Once she accomplished her mission, Elizabeth returned from Italy, and Greg left Jerusalem for Utah, his studies completed. Travel and schooling behind them, they dated six months before they married in Salt Lake Temple.

The Von Trapps of Lehi

Now they are parents to four children, all under five years of age (one set of twins!). Elizabeth teaches cello; Greg teaches piano. (Elizabeth has a wait list for new cello students, but Greg is always taking new piano students.) Then there’s the busy rehearsal schedule for the Tabernacle Choir and Orchestra: at least one night per week to prepare for the Sunday performance and broadcast, and sometimes every day in preparation for special concerts. How do they do it? Family helps with child care, and there’s plenty of family: Elizabeth is one of six siblings and Greg is one of seven.

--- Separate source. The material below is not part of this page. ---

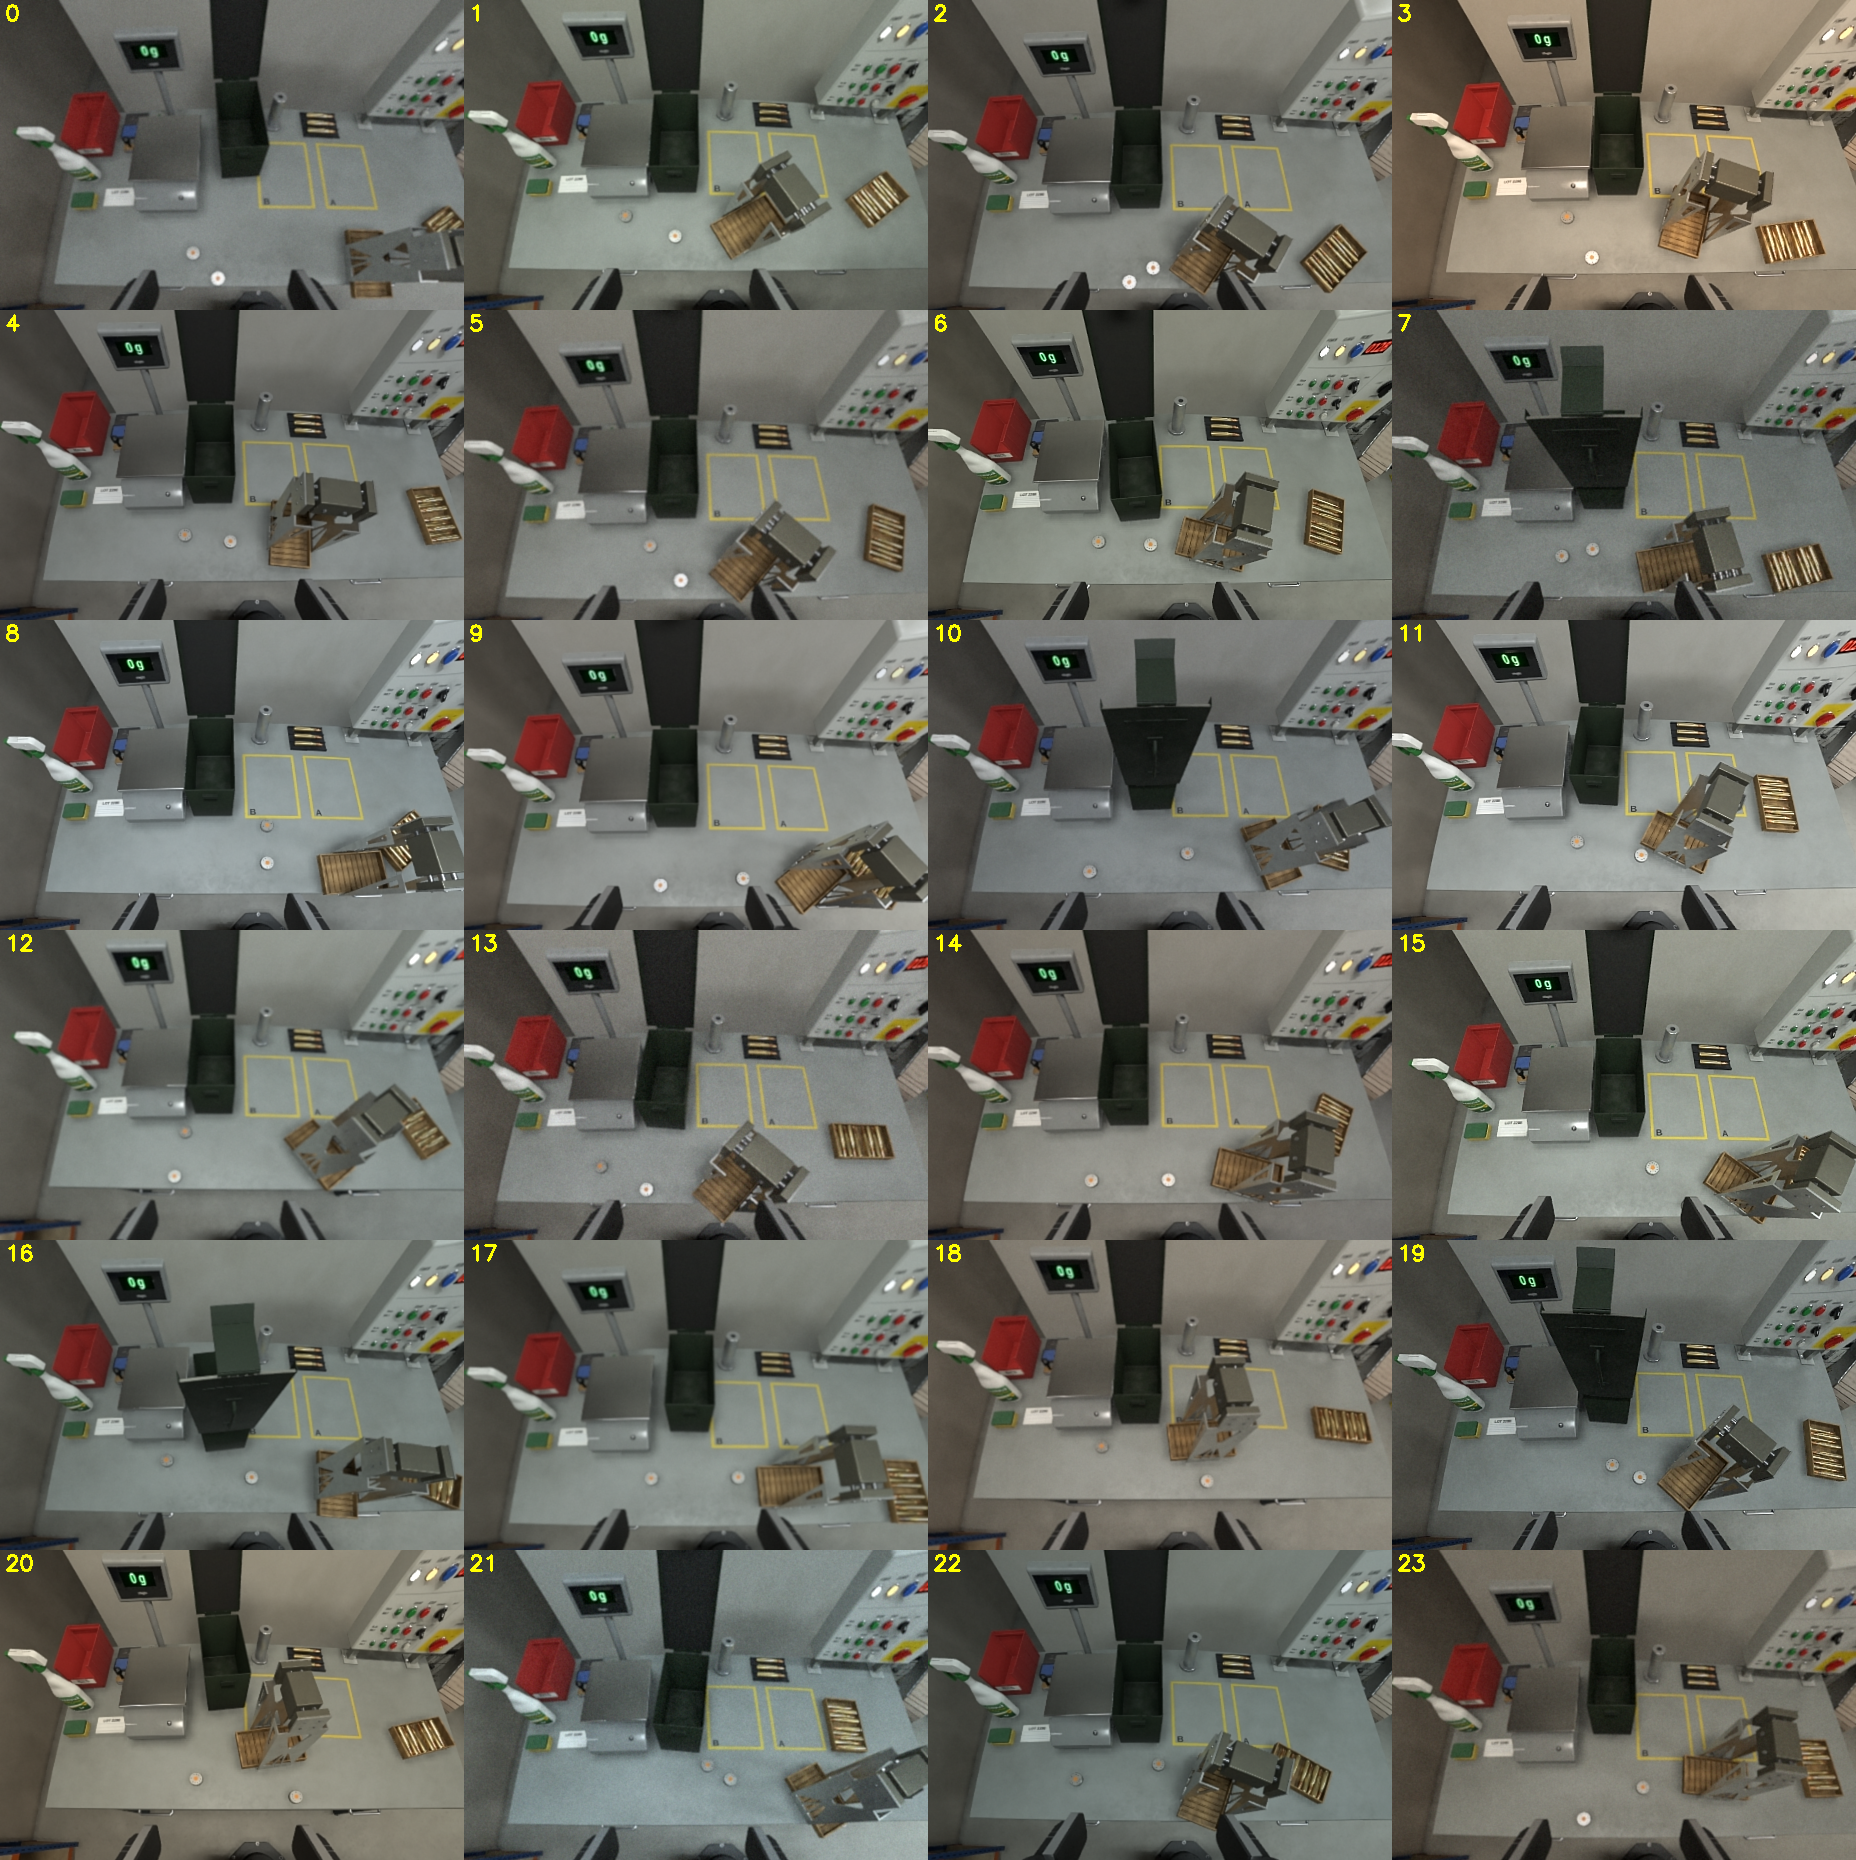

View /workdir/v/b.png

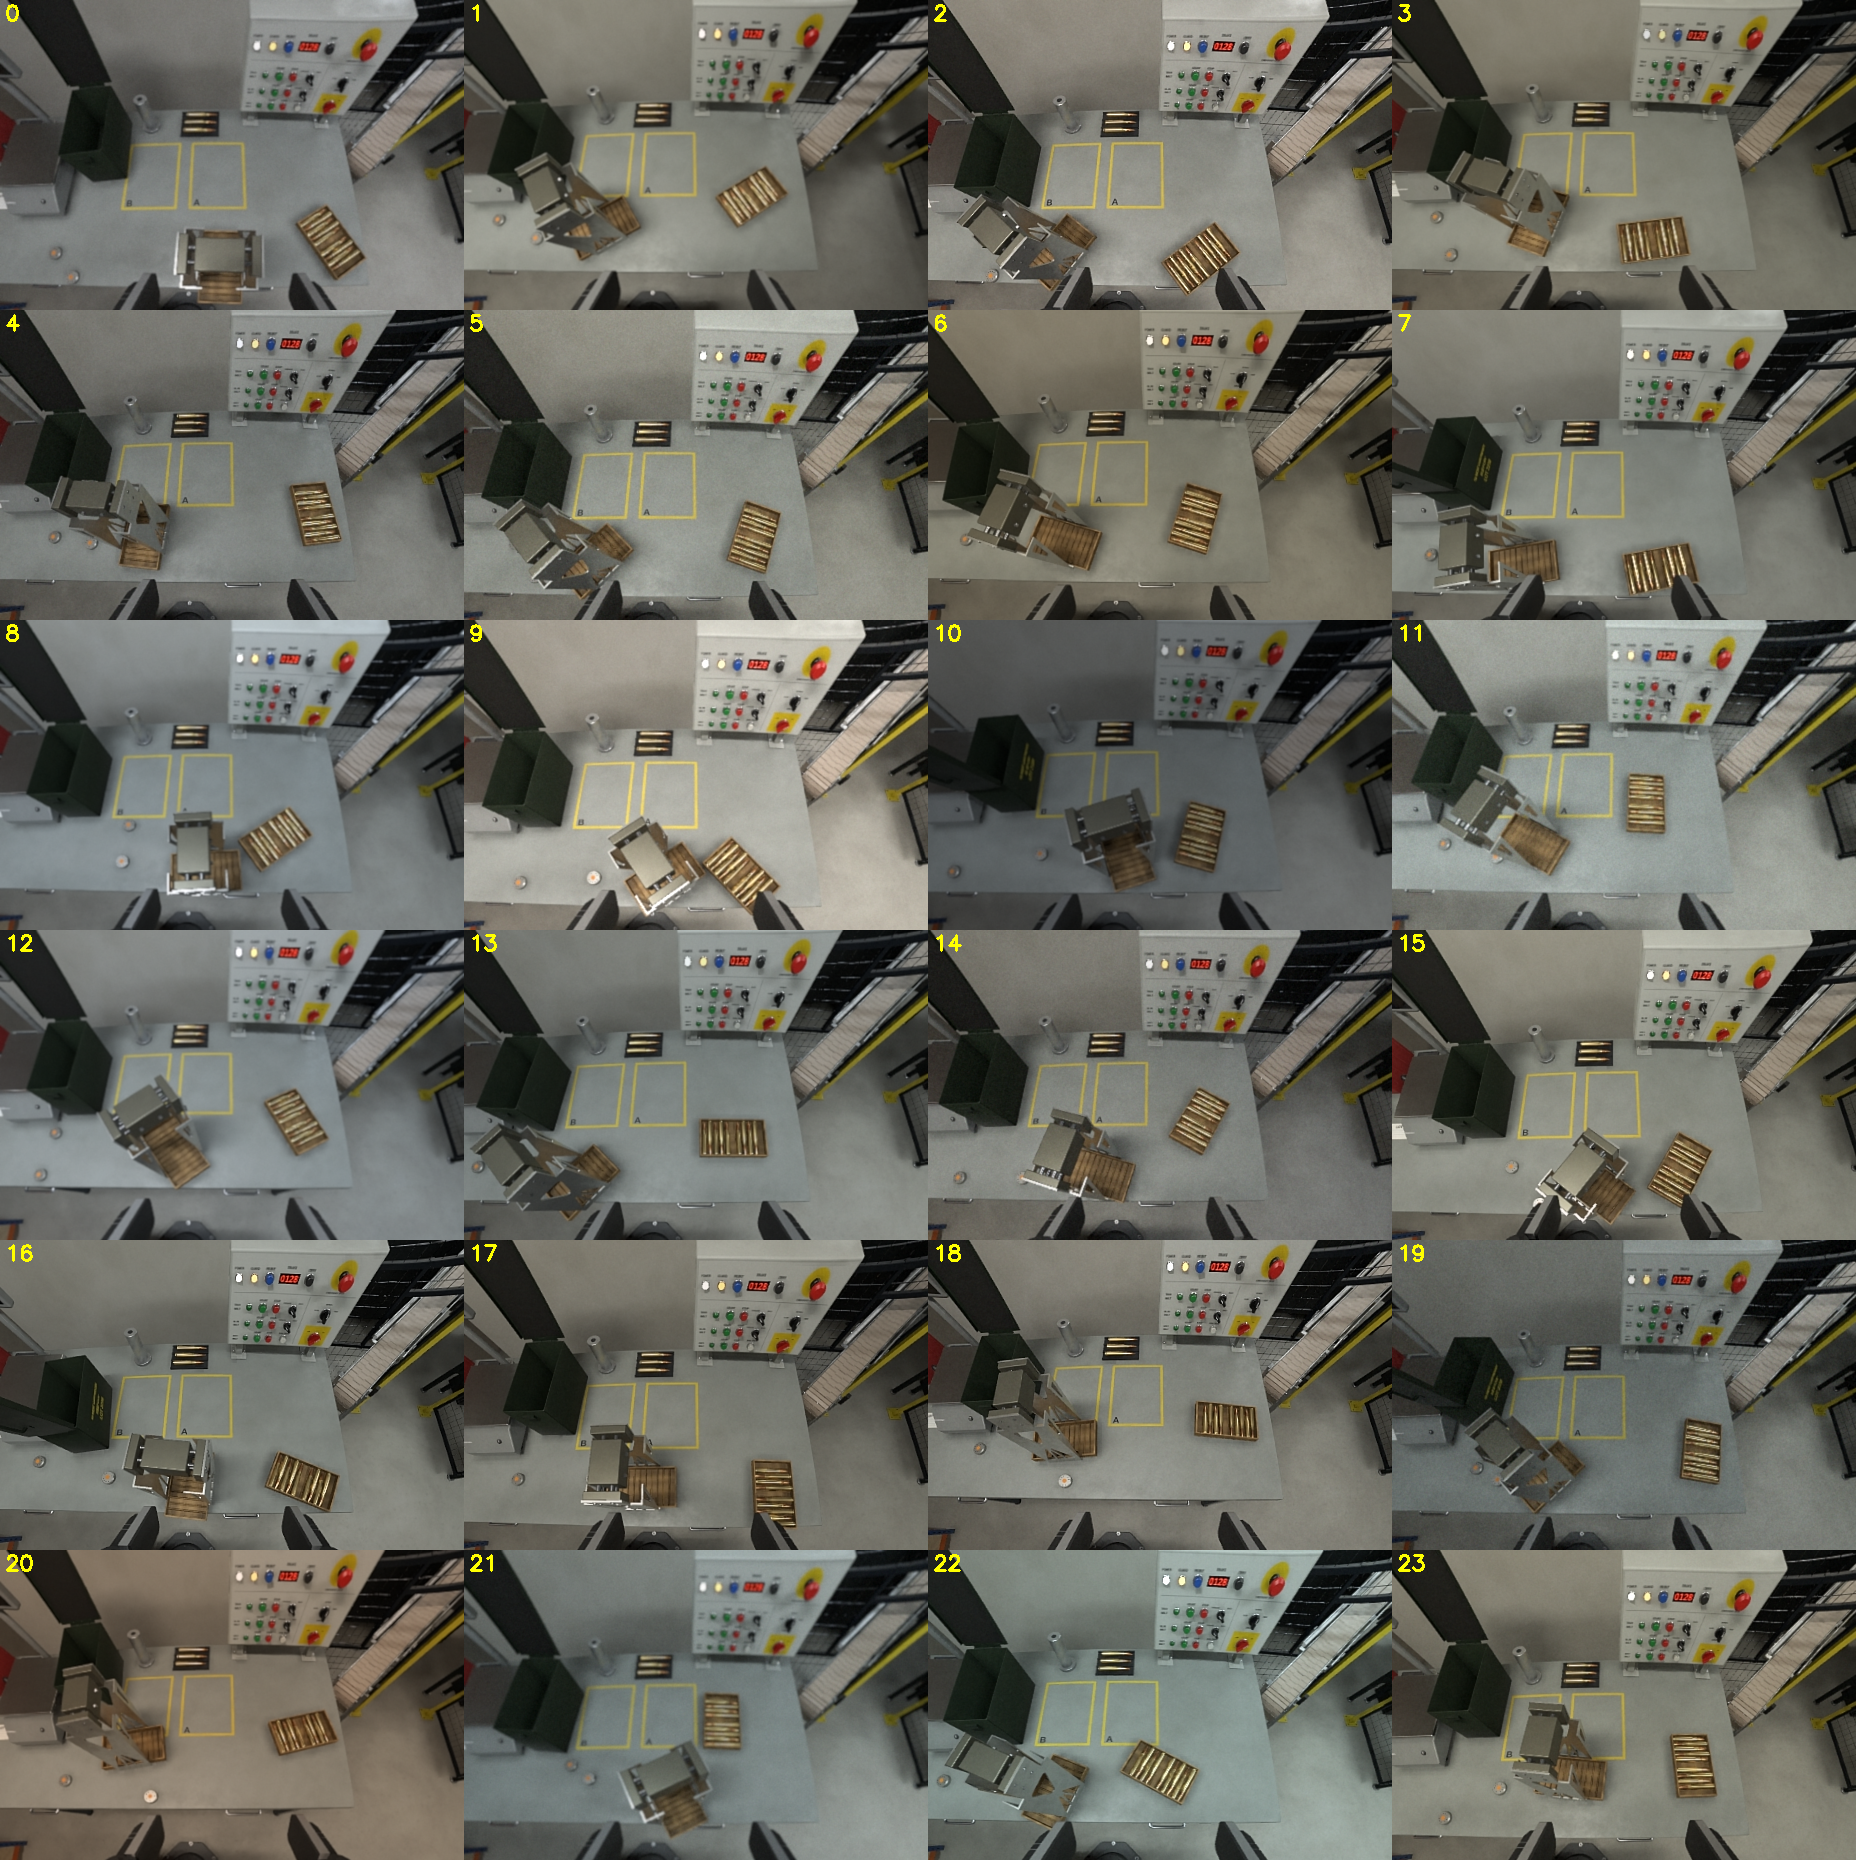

“Both of our families are musical, love singing and playing instruments,” Elizabeth said. “That’s kind of where we get our heritage.”

The couple also runs an online shop, www.theclassymusician.com, where they sell stringed instruments and learning materials—including Elizabeth’s own book, The Scale Trail Challenge for the Young Cellist.

What’s Next

“We want to be involved with the choir and orchestra as long as we can. We both really enjoy doing it,” said Greg, who also has ambitions to put his Arabic to use working for the Foreign Service or State Department. “We plan to keep teaching and performing as much as we can in other ways, too.” In fact, you can catch Elizabeth this September, when she will be playing the Dvořák Cello Concerto with the Timpanogos Symphony Orchestra.